Yağmurun başlaması, hızlanması ve dinmesi; figürlerin duygu durumlarını belirtmektedir. Doğadaki olaylar ile figürlerin iç dünyası betimlenmektedir. “Güneş’in parıldaması” ve “ebemkuşağı (gökkuşağı)” da kitapçıdan çıktıktan sonra kavuştuğu huzuru anlatmaktadır. İlk defa kendini dingin, umutlu ve güvende hissetmiştir. Ayrıca, gülümsemenin en çok görüldüğü bölüm, “Kitapçı” bölümüdür çünkü kendi dilini konuşan birini keşfetmiştir.

İhtiyar kitapçı kendisine miras kalan bir sözü aktarıp haritayı vermiştir. “Harita” simgesi, kimlik arayışının ve geçmişi öğrenmenin sembolüdür. Eser boyunca anlatıcı, haritayı her açmaya çalıştığında karşısına bir engel çıkması da kimliğini sorgularken yaşadığı duygusal karmaşaları belirtmektedir.

“El” metaforu ise ihtiyarın yardım edeceğini ve onun verdiği desteği göstermektedir. Semboller ile metinde duyguların ve olayların katman katman verildiği görülmektedir. “Sonuç” ise insanlık deneyi yapıldığını göstermektedir. İhtiyarın verdiği kitaplar sonucunda kimlik arayışında vardığı sonucu görmek istemektedir.

“Han” başlığı Orta Çağ’ı simgelemektedir. Ayrıca önceki bölümlerde kullanılan “tunç” ve “takas” sözcükleri de halkın düşüncelerinin geriliğini belirtmektedir.

Ötekileştirme Sorunsalı: “Kentimizin tek Süryanisi ve tek kitapçısı.” (sayfa 47)

“Ama kapıda ne sürgü ne kilit vardı.” (sayfa 48) Güvenin ve mahremiyetin olmadığını belirtmektedir. Bu durum halk ile anlatıcı arasındaki çatışmayı sembolize etmektedir.

“Adam yerinden kımıldamadı.” (sayfa 48) Bu cümlenin tekrarı ile durağanlık belirtilmiştir.

Dil ile Otorite Yaratma ve Güç Dengesizliği: “İlin, tabii il dediğimiz yalnız burası değildir, kazalar vardır, köyler vardır, bunların en yüksek mülkî amiri benim.” (sayfa 50) Burada virgüllerin kullanımı, tüm yerlerde otorite sahibi olduğunu göstermek içindir.

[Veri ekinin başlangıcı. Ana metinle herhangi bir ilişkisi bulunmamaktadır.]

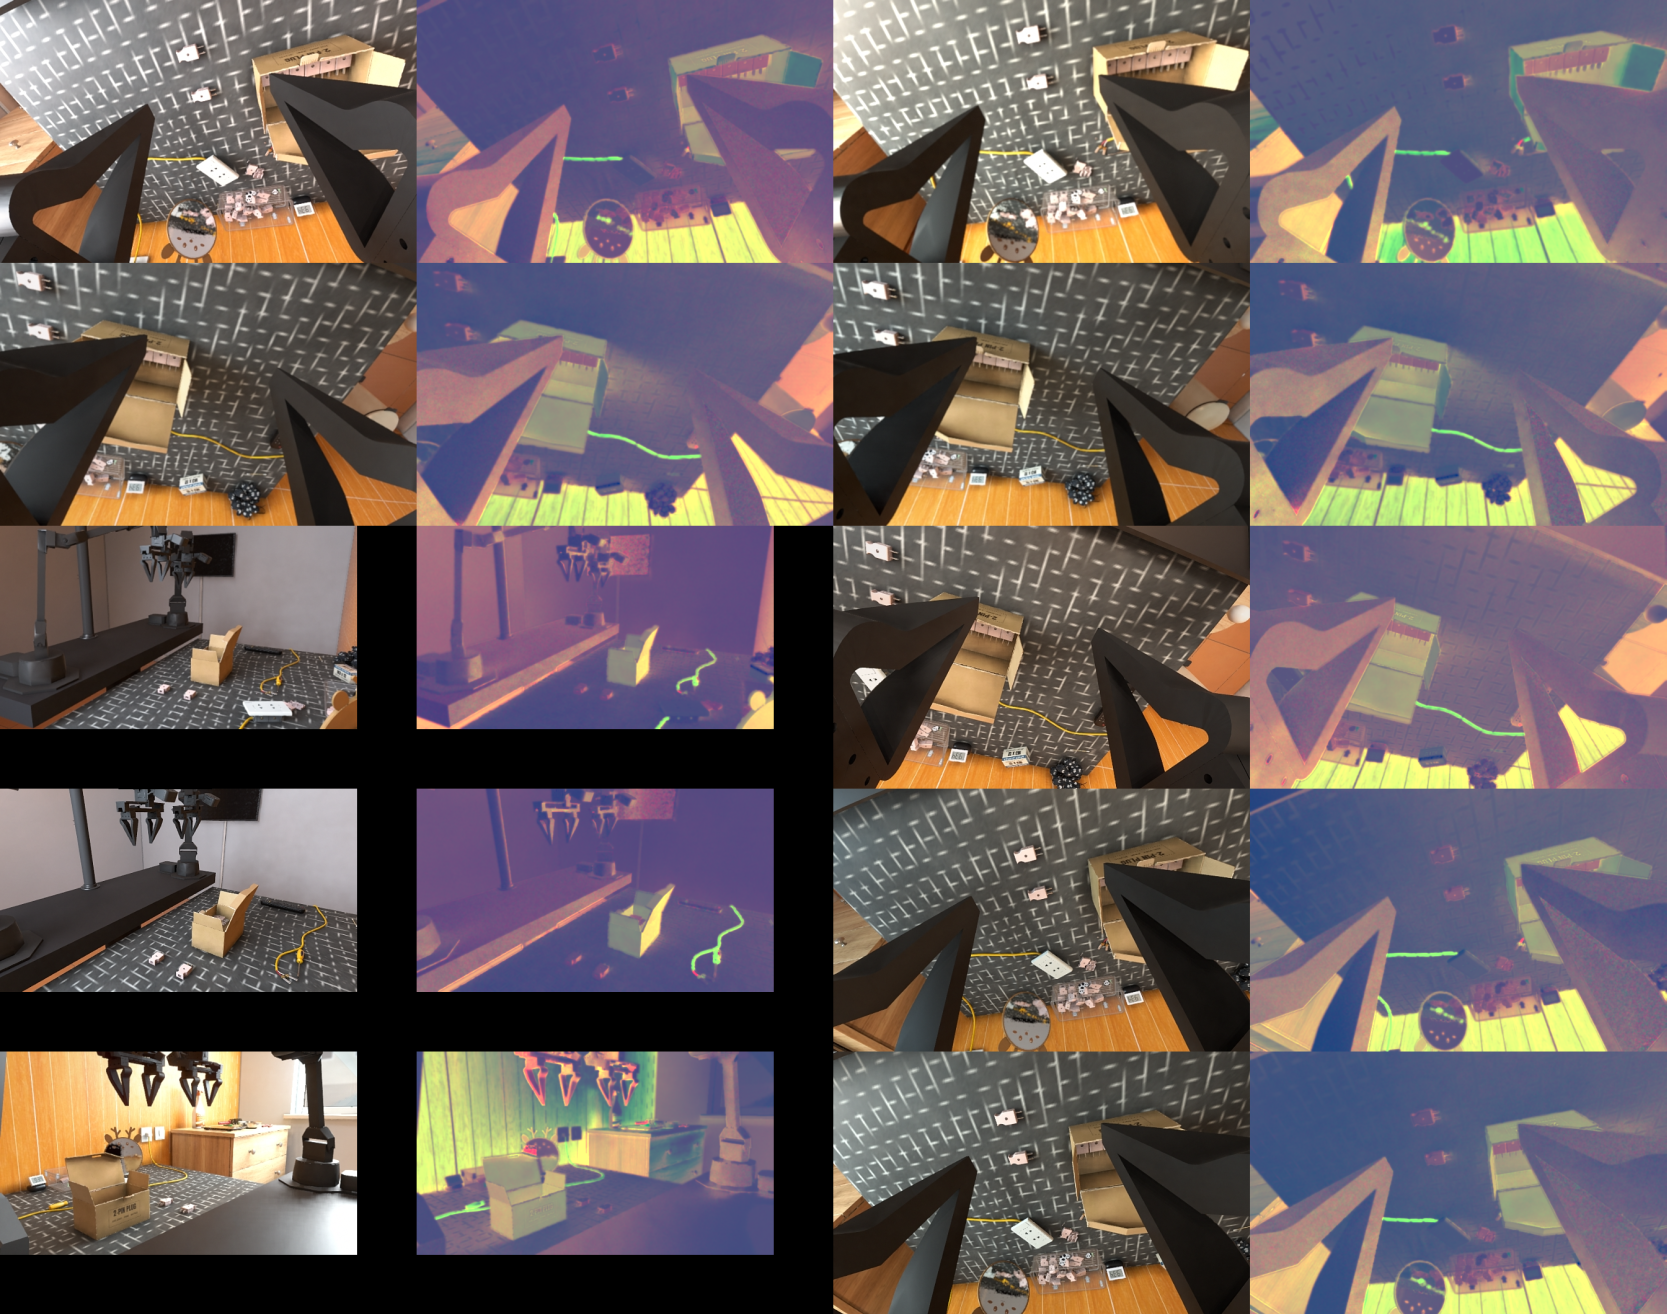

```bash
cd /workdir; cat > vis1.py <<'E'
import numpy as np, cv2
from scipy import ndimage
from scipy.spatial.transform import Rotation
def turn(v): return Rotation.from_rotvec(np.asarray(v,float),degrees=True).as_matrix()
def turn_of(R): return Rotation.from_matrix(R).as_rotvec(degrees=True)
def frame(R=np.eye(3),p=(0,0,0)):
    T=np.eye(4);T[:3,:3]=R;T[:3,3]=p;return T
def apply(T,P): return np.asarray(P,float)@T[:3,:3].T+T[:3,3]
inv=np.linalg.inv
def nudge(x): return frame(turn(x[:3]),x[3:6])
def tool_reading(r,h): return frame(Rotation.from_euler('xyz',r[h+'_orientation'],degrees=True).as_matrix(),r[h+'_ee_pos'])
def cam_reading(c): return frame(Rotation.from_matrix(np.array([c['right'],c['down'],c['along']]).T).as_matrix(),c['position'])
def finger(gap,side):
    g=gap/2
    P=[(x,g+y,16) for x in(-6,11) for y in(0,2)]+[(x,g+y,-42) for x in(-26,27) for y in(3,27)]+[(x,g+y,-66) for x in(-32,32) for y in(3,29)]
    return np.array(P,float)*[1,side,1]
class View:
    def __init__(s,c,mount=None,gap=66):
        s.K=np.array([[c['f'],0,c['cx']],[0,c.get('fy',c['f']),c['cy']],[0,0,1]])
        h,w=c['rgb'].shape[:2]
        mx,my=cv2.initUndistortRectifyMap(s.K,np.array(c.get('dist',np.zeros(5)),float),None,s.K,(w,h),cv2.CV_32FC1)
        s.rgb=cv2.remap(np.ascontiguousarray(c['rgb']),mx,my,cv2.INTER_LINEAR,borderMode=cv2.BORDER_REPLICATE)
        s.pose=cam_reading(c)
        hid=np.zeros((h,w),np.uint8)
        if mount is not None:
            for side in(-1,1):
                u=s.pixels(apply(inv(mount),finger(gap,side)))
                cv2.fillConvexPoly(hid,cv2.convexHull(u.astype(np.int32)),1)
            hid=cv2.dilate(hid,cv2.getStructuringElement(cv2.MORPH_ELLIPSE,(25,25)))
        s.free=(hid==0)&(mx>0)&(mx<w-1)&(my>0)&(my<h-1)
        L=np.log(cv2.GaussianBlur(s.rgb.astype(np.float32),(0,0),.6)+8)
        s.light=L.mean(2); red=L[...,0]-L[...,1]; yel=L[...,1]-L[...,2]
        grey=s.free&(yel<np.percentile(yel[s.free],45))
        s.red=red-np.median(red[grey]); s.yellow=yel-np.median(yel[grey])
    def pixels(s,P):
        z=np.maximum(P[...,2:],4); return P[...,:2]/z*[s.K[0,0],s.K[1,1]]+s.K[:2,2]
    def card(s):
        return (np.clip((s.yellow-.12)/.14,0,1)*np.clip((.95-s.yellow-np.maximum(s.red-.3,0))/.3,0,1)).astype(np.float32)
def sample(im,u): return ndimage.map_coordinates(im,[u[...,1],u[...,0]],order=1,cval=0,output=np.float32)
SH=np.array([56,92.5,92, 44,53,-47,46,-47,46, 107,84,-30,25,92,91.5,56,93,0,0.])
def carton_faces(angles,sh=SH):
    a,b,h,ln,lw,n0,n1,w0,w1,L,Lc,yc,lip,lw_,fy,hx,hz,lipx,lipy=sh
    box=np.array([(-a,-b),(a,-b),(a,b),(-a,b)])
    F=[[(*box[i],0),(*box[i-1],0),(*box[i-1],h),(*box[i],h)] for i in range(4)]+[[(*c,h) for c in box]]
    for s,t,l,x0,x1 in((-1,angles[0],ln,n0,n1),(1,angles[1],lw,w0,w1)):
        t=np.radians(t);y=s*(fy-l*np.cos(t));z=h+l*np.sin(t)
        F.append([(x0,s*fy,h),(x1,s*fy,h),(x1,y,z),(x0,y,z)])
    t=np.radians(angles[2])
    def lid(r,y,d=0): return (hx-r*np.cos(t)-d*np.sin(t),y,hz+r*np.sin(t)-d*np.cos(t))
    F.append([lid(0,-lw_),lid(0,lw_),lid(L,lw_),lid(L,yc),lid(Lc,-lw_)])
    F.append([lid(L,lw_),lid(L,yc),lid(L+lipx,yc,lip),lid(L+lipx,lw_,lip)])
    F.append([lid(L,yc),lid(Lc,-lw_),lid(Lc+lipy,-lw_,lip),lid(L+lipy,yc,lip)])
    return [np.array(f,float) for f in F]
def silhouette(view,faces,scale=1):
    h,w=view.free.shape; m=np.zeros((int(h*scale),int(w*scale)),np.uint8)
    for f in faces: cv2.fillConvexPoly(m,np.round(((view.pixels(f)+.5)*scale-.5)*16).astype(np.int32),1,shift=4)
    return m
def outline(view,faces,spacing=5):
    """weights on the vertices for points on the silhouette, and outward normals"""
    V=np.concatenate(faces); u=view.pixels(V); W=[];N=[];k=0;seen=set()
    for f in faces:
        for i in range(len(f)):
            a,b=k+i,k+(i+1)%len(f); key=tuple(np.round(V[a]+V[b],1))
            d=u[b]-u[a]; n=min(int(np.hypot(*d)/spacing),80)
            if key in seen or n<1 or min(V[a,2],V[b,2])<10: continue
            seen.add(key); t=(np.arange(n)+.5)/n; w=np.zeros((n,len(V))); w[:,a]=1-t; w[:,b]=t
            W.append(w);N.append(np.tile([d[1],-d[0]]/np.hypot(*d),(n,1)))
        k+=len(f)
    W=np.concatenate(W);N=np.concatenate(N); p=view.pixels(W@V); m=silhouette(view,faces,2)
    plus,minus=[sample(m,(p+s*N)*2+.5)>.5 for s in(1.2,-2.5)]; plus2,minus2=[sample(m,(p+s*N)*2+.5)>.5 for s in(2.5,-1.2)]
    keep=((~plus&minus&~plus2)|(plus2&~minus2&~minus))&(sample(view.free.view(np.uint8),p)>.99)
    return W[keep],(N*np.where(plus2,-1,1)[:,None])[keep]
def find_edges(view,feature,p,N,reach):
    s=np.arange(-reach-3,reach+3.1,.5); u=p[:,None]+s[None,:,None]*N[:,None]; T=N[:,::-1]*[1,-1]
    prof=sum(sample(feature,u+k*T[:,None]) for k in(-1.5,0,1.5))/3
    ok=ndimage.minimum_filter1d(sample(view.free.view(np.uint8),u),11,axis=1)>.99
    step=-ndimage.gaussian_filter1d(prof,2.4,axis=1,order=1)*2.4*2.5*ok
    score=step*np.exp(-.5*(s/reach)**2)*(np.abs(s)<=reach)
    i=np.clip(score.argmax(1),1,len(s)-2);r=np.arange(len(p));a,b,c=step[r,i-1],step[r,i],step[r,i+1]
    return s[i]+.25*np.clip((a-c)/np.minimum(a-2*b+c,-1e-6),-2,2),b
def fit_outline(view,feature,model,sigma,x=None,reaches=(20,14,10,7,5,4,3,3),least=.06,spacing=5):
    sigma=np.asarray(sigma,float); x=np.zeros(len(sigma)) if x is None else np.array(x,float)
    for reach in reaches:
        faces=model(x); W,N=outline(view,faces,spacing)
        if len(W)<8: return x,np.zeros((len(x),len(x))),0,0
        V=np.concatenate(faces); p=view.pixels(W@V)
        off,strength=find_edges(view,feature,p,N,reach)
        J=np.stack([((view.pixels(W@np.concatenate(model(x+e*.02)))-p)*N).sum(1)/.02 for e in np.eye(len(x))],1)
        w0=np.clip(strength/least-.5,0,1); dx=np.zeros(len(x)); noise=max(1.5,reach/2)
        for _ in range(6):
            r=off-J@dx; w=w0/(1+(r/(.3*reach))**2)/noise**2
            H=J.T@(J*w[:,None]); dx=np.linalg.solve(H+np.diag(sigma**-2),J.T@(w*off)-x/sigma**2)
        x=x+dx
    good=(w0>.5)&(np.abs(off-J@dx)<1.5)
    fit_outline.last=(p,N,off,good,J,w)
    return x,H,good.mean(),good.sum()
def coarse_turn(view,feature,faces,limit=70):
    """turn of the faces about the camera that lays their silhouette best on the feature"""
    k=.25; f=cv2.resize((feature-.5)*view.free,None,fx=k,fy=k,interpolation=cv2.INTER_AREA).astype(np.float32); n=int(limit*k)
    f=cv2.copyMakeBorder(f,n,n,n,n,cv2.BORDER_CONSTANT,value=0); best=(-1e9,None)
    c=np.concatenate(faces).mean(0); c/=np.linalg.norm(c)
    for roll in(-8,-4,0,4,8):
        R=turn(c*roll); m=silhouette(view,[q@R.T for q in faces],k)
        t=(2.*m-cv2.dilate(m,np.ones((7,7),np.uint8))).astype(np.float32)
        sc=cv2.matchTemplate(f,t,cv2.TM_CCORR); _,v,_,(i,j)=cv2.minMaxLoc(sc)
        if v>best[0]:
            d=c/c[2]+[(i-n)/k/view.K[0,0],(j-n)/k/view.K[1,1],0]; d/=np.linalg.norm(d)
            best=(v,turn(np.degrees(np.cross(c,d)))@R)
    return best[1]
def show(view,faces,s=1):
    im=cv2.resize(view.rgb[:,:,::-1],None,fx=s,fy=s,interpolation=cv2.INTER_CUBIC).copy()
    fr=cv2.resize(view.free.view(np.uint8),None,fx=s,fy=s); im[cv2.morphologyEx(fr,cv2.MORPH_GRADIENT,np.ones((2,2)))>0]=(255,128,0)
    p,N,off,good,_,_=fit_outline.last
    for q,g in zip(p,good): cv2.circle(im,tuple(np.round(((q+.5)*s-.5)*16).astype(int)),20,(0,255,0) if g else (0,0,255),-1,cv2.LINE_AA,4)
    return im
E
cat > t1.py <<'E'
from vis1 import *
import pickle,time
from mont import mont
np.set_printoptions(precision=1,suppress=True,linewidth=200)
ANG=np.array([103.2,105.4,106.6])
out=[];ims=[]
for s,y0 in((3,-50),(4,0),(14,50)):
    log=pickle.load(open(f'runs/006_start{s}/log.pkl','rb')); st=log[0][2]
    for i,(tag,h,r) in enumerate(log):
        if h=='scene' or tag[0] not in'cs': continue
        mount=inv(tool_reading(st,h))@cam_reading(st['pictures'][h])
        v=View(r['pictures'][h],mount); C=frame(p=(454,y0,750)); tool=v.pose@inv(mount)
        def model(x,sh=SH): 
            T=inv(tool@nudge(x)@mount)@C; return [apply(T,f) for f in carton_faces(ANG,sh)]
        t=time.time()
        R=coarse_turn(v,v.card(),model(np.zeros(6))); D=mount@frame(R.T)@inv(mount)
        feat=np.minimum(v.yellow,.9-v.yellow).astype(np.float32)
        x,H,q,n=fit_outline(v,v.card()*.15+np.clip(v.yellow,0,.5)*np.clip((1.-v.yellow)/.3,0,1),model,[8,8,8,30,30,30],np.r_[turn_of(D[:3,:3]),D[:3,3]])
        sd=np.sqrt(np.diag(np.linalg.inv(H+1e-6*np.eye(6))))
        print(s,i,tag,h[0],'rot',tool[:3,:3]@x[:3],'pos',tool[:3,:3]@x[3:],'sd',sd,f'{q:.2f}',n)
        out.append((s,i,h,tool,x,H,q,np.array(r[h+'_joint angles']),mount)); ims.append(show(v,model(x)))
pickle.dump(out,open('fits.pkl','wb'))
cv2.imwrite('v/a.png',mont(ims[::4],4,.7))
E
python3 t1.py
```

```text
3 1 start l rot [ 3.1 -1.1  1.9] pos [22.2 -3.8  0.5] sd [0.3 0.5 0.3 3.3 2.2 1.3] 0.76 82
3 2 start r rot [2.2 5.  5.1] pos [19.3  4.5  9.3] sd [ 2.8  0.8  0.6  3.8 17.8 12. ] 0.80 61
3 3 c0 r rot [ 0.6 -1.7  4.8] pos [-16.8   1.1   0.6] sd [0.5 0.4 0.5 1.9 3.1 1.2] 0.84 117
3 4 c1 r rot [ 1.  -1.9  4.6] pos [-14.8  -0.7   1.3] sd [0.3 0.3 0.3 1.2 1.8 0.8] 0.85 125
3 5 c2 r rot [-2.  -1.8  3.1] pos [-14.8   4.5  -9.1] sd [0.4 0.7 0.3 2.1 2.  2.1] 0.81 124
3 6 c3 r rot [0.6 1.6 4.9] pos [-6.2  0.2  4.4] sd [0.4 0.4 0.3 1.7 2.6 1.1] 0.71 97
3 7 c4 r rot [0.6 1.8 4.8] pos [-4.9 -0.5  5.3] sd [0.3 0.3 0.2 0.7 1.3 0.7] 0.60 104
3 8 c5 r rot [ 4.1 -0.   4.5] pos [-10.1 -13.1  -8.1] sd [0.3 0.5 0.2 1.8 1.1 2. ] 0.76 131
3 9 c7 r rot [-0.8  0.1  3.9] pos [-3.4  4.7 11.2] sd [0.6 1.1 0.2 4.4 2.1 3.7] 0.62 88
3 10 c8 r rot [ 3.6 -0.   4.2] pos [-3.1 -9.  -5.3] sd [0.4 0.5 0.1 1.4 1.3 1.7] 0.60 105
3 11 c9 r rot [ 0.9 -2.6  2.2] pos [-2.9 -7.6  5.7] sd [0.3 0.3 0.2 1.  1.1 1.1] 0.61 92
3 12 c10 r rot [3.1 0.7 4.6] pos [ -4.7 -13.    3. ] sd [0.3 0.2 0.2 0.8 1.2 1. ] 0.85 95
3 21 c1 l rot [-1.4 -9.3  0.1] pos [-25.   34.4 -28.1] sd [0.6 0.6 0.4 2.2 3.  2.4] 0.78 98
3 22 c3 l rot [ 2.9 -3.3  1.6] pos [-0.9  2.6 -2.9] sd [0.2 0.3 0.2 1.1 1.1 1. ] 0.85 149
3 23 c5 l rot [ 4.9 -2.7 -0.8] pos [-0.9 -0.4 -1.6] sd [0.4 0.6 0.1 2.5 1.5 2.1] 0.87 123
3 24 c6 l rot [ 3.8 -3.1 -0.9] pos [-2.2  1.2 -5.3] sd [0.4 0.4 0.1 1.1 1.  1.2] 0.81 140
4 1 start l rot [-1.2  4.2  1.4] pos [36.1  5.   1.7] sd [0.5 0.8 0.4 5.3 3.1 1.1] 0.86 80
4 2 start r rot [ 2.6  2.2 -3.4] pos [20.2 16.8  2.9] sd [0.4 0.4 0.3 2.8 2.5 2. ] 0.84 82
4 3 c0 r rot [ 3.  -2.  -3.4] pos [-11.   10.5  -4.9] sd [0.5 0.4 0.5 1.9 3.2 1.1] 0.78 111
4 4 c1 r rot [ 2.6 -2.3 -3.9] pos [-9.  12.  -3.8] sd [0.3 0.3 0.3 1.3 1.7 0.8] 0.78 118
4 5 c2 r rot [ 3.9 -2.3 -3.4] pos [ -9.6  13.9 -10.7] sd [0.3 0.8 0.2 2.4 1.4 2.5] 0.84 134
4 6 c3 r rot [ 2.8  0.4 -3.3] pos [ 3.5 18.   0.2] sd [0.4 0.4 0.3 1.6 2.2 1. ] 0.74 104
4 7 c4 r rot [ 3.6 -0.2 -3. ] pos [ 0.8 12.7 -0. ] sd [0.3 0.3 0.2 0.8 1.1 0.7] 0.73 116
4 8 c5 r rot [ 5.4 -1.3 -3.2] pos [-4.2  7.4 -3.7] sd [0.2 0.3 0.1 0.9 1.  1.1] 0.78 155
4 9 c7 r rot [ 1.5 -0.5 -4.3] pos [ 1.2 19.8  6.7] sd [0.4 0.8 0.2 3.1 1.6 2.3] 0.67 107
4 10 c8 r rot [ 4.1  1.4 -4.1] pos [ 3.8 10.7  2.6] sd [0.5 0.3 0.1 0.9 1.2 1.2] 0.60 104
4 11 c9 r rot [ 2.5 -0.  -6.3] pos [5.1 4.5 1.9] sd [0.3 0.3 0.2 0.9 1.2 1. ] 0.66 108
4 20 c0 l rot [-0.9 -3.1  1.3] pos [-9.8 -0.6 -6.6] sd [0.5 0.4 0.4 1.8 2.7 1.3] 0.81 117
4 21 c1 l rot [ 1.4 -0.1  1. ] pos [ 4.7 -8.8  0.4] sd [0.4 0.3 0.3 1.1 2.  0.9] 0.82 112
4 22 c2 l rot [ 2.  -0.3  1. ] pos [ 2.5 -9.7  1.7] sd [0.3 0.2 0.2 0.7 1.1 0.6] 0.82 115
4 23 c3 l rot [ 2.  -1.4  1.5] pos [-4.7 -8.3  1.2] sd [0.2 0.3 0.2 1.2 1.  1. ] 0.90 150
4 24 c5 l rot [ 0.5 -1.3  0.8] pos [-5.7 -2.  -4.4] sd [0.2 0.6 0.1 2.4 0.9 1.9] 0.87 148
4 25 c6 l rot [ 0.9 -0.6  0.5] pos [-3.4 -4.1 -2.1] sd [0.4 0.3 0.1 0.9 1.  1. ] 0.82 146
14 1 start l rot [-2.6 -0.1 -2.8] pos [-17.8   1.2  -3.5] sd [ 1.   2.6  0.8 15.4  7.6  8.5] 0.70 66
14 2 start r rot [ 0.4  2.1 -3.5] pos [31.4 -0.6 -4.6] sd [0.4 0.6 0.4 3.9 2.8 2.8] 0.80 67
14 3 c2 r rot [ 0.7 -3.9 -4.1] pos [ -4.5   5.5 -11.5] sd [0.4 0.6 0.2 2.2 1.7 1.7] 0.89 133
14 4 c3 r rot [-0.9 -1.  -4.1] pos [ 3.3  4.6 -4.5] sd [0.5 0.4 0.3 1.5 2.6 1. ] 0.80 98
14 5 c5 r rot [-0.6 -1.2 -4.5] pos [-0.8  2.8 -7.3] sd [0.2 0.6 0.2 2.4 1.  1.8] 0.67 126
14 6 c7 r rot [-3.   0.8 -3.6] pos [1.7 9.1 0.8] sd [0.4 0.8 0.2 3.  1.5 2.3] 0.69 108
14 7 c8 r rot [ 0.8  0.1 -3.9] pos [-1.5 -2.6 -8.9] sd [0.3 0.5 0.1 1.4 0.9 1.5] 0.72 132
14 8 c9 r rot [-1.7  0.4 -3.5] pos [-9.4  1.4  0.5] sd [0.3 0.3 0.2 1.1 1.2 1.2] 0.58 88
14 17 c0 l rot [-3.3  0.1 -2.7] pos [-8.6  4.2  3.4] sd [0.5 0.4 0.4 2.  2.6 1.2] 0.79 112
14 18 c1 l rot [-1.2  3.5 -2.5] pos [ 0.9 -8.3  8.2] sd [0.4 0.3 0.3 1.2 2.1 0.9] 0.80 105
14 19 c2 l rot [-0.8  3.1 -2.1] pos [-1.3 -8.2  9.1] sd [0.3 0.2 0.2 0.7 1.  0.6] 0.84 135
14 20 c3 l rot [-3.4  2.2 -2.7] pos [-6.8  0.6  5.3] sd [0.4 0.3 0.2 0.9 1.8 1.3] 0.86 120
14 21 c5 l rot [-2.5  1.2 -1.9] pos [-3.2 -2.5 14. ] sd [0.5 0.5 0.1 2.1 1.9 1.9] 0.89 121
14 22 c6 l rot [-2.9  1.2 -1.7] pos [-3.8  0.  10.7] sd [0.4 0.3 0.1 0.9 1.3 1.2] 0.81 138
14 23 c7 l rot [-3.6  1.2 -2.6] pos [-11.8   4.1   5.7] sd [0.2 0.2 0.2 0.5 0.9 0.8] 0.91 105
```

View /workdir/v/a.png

“Kara kaplı dosya” sicilin “kirli” olduğunu belirtmektedir. “Sağ el basmak” dürüstlüğün, vicdanın sembolüdür. “Cümleyi tamamlamadan alt satıra geçmek”, “hecelemek” ve “büyük harflerle yazmak”; valinin otorite kurduğunu ve anlatıcıyı küçümsediğini göstermektedir. “Burada cüzzamlılara bile yardım ediyoruz.” (sayfa 51) Alay ettiğinin ve düşünce yapısının Orta Çağ’dan kaldığını belirtmektedir. “Vali” bölümünde “iletişimsizlik” üzerinden kurulmuş bir “iletişim” sunulmaktadır.

“Tüm zarflar açılmıştı. Demek ilgilendiriyordum onları.” (sayfa 53) Özel hayatın ihlali ve göz hapsi altında tutulma vurgulanmıştır.

“Hep bilinmeyene yazılmaz mı?” (sayfa 62) Bilinmeyen okur ve bilinmeyen olaylar belirtilmiştir. “Çay” metaforu, zamanı temsil etmektedir. Zamanın birimidir. “Uzun sarı saç” (sayfa 63) Süryanileri betimlemektedir.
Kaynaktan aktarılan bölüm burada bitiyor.